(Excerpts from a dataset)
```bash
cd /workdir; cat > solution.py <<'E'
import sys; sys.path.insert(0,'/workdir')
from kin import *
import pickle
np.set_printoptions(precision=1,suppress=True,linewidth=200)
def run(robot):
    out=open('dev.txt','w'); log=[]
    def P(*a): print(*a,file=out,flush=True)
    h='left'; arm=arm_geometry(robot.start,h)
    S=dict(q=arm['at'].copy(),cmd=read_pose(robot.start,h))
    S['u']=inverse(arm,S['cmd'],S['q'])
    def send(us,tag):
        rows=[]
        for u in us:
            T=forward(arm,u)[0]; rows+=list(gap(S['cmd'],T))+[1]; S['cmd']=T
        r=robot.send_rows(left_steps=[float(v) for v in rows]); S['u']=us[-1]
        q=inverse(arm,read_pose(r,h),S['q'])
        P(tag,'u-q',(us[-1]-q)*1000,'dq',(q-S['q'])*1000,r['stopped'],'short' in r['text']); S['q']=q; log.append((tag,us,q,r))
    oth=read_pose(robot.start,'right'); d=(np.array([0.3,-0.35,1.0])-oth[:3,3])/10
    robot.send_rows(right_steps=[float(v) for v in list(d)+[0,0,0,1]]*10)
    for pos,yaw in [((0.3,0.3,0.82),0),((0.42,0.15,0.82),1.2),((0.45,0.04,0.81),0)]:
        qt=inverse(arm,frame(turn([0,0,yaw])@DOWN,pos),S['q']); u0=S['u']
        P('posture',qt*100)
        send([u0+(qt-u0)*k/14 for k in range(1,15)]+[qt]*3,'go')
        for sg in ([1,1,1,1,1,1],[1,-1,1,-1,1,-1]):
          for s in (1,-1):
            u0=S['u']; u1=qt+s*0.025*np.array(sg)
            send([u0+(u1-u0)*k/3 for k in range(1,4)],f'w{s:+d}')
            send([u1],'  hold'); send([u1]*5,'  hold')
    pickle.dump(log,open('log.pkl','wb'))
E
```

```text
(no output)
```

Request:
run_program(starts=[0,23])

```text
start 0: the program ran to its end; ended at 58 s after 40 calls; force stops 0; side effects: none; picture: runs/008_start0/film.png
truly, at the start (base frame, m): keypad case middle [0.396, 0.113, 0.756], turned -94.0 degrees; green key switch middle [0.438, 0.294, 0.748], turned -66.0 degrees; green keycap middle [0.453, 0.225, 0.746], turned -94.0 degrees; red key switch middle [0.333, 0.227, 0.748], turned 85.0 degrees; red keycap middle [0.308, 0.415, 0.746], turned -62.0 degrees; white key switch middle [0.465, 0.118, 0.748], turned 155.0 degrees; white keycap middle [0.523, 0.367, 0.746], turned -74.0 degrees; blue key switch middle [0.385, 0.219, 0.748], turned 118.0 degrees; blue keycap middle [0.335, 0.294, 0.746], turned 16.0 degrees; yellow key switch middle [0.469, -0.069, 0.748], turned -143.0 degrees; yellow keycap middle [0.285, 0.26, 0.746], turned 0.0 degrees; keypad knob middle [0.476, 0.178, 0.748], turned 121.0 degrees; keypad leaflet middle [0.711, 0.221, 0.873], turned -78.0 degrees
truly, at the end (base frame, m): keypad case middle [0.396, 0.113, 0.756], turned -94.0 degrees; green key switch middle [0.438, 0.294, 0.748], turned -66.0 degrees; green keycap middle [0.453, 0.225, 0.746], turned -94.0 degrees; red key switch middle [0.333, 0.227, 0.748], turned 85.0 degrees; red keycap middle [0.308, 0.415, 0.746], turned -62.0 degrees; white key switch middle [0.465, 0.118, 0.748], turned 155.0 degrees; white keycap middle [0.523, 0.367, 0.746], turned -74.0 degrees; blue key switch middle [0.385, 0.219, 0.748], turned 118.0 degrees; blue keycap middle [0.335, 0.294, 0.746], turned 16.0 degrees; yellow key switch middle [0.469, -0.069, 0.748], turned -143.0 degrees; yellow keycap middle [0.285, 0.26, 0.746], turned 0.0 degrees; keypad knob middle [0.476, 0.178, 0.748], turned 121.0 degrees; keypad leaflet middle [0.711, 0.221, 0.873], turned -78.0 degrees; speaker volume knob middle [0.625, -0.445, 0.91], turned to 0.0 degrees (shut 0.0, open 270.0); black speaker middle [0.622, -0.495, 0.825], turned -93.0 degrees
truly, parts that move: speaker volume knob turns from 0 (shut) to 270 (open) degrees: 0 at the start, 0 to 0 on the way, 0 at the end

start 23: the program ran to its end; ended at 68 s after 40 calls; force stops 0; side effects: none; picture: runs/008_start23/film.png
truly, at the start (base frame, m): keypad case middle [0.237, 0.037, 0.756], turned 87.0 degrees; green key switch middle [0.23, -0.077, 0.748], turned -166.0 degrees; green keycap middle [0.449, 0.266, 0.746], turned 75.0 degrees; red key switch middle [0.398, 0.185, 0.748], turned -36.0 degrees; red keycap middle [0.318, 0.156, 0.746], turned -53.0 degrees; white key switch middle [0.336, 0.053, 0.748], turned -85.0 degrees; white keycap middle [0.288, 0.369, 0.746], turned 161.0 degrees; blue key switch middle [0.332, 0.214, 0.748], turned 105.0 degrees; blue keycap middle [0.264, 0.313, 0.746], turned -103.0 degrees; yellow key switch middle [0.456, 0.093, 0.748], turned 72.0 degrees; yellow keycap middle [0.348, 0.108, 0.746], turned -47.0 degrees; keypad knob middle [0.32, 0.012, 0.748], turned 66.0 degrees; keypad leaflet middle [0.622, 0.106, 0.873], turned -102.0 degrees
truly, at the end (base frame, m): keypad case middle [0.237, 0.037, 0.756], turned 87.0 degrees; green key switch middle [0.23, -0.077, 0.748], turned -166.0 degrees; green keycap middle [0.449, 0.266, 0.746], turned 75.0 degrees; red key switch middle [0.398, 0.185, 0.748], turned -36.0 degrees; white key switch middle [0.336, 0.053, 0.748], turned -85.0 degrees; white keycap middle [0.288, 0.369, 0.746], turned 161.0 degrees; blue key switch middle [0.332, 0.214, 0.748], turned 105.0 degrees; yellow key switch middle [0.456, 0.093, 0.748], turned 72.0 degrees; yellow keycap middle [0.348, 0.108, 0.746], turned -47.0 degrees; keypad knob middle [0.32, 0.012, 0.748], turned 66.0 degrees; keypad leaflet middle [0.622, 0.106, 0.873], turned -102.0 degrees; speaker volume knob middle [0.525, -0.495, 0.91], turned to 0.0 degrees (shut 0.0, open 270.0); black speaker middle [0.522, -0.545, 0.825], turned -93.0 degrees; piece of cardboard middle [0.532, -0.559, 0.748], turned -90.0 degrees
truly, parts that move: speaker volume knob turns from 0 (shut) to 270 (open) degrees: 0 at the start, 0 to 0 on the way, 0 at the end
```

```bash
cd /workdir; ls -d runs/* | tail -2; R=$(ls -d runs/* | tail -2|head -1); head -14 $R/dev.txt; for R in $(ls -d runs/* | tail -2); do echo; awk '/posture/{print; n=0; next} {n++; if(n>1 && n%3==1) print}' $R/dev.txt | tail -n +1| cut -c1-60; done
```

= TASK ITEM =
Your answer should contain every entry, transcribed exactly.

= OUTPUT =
```bash
cd /workdir; cat > solution.py <<'E'
import sys; sys.path.insert(0,'/workdir')
from kin import *
import pickle
np.set_printoptions(precision=1,suppress=True,linewidth=200)
def run(robot):
    out=open('dev.txt','w'); log=[]
    def P(*a): print(*a,file=out,flush=True)
    h='left'; arm=arm_geometry(robot.start,h)
    S=dict(q=arm['at'].copy(),cmd=read_pose(robot.start,h))
    S['u']=inverse(arm,S['cmd'],S['q'])
    def send(us,tag):
        rows=[]
        for u in us:
            T=forward(arm,u)[0]; rows+=list(gap(S['cmd'],T))+[1]; S['cmd']=T
        r=robot.send_rows(left_steps=[float(v) for v in rows]); S['u']=us[-1]
        q=inverse(arm,read_pose(r,h),S['q'])
        P(tag,'u-q',(us[-1]-q)*1000,'dq',(q-S['q'])*1000,r['stopped'],'short' in r['text']); S['q']=q; log.append((tag,us,q,r))
    oth=read_pose(robot.start,'right'); d=(np.array([0.3,-0.35,1.0])-oth[:3,3])/10
    robot.send_rows(right_steps=[float(v) for v in list(d)+[0,0,0,1]]*10)
    for pos,yaw in [((0.3,0.3,0.82),0),((0.42,0.15,0.82),1.2),((0.45,0.04,0.81),0)]:
        qt=inverse(arm,frame(turn([0,0,yaw])@DOWN,pos),S['q']); u0=S['u']
        P('posture',qt*100)
        send([u0+(qt-u0)*k/14 for k in range(1,15)]+[qt]*3,'go')
        for sg in ([1,1,1,1,1,1],[1,-1,1,-1,1,-1]):
          for s in (1,-1):
            u0=S['u']; u1=qt+s*0.025*np.array(sg)
            send([u0+(u1-u0)*k/3 for k in range(1,4)],f'w{s:+d}')
            send([u1],'  hold'); send([u1]*5,'  hold')
    pickle.dump(log,open('log.pkl','wb'))
E
```

```text
(no output)
```

Request:
run_program(starts=[0,23])

```text
start 0: the program ran to its end; ended at 58 s after 40 calls; force stops 0; side effects: none; picture: runs/008_start0/film.png
truly, at the start (base frame, m): keypad case middle [0.396, 0.113, 0.756], turned -94.0 degrees; green key switch middle [0.438, 0.294, 0.748], turned -66.0 degrees; green keycap middle [0.453, 0.225, 0.746], turned -94.0 degrees; red key switch middle [0.333, 0.227, 0.748], turned 85.0 degrees; red keycap middle [0.308, 0.415, 0.746], turned -62.0 degrees; white key switch middle [0.465, 0.118, 0.748], turned 155.0 degrees; white keycap middle [0.523, 0.367, 0.746], turned -74.0 degrees; blue key switch middle [0.385, 0.219, 0.748], turned 118.0 degrees; blue keycap middle [0.335, 0.294, 0.746], turned 16.0 degrees; yellow key switch middle [0.469, -0.069, 0.748], turned -143.0 degrees; yellow keycap middle [0.285, 0.26, 0.746], turned 0.0 degrees; keypad knob middle [0.476, 0.178, 0.748], turned 121.0 degrees; keypad leaflet middle [0.711, 0.221, 0.873], turned -78.0 degrees
truly, at the end (base frame, m): keypad case middle [0.396, 0.113, 0.756], turned -94.0 degrees; green key switch middle [0.438, 0.294, 0.748], turned -66.0 degrees; green keycap middle [0.453, 0.225, 0.746], turned -94.0 degrees; red key switch middle [0.333, 0.227, 0.748], turned 85.0 degrees; red keycap middle [0.308, 0.415, 0.746], turned -62.0 degrees; white key switch middle [0.465, 0.118, 0.748], turned 155.0 degrees; white keycap middle [0.523, 0.367, 0.746], turned -74.0 degrees; blue key switch middle [0.385, 0.219, 0.748], turned 118.0 degrees; blue keycap middle [0.335, 0.294, 0.746], turned 16.0 degrees; yellow key switch middle [0.469, -0.069, 0.748], turned -143.0 degrees; yellow keycap middle [0.285, 0.26, 0.746], turned 0.0 degrees; keypad knob middle [0.476, 0.178, 0.748], turned 121.0 degrees; keypad leaflet middle [0.711, 0.221, 0.873], turned -78.0 degrees; speaker volume knob middle [0.625, -0.445, 0.91], turned to 0.0 degrees (shut 0.0, open 270.0); black speaker middle [0.622, -0.495, 0.825], turned -93.0 degrees
truly, parts that move: speaker volume knob turns from 0 (shut) to 270 (open) degrees: 0 at the start, 0 to 0 on the way, 0 at the end

start 23: the program ran to its end; ended at 68 s after 40 calls; force stops 0; side effects: none; picture: runs/008_start23/film.png
truly, at the start (base frame, m): keypad case middle [0.237, 0.037, 0.756], turned 87.0 degrees; green key switch middle [0.23, -0.077, 0.748], turned -166.0 degrees; green keycap middle [0.449, 0.266, 0.746], turned 75.0 degrees; red key switch middle [0.398, 0.185, 0.748], turned -36.0 degrees; red keycap middle [0.318, 0.156, 0.746], turned -53.0 degrees; white key switch middle [0.336, 0.053, 0.748], turned -85.0 degrees; white keycap middle [0.288, 0.369, 0.746], turned 161.0 degrees; blue key switch middle [0.332, 0.214, 0.748], turned 105.0 degrees; blue keycap middle [0.264, 0.313, 0.746], turned -103.0 degrees; yellow key switch middle [0.456, 0.093, 0.748], turned 72.0 degrees; yellow keycap middle [0.348, 0.108, 0.746], turned -47.0 degrees; keypad knob middle [0.32, 0.012, 0.748], turned 66.0 degrees; keypad leaflet middle [0.622, 0.106, 0.873], turned -102.0 degrees
truly, at the end (base frame, m): keypad case middle [0.237, 0.037, 0.756], turned 87.0 degrees; green key switch middle [0.23, -0.077, 0.748], turned -166.0 degrees; green keycap middle [0.449, 0.266, 0.746], turned 75.0 degrees; red key switch middle [0.398, 0.185, 0.748], turned -36.0 degrees; white key switch middle [0.336, 0.053, 0.748], turned -85.0 degrees; white keycap middle [0.288, 0.369, 0.746], turned 161.0 degrees; blue key switch middle [0.332, 0.214, 0.748], turned 105.0 degrees; yellow key switch middle [0.456, 0.093, 0.748], turned 72.0 degrees; yellow keycap middle [0.348, 0.108, 0.746], turned -47.0 degrees; keypad knob middle [0.32, 0.012, 0.748], turned 66.0 degrees; keypad leaflet middle [0.622, 0.106, 0.873], turned -102.0 degrees; speaker volume knob middle [0.525, -0.495, 0.91], turned to 0.0 degrees (shut 0.0, open 270.0); black speaker middle [0.522, -0.545, 0.825], turned -93.0 degrees; piece of cardboard middle [0.532, -0.559, 0.748], turned -90.0 degrees
truly, parts that move: speaker volume knob turns from 0 (shut) to 270 (open) degrees: 0 at the start, 0 to 0 on the way, 0 at the end
```

```bash
cd /workdir; ls -d runs/* | tail -2; R=$(ls -d runs/* | tail -2|head -1); head -14 $R/dev.txt; for R in $(ls -d runs/* | tail -2); do echo; awk '/posture/{print; n=0; next} {n++; if(n>1 && n%3==1) print}' $R/dev.txt | tail -n +1| cut -c1-60; done
```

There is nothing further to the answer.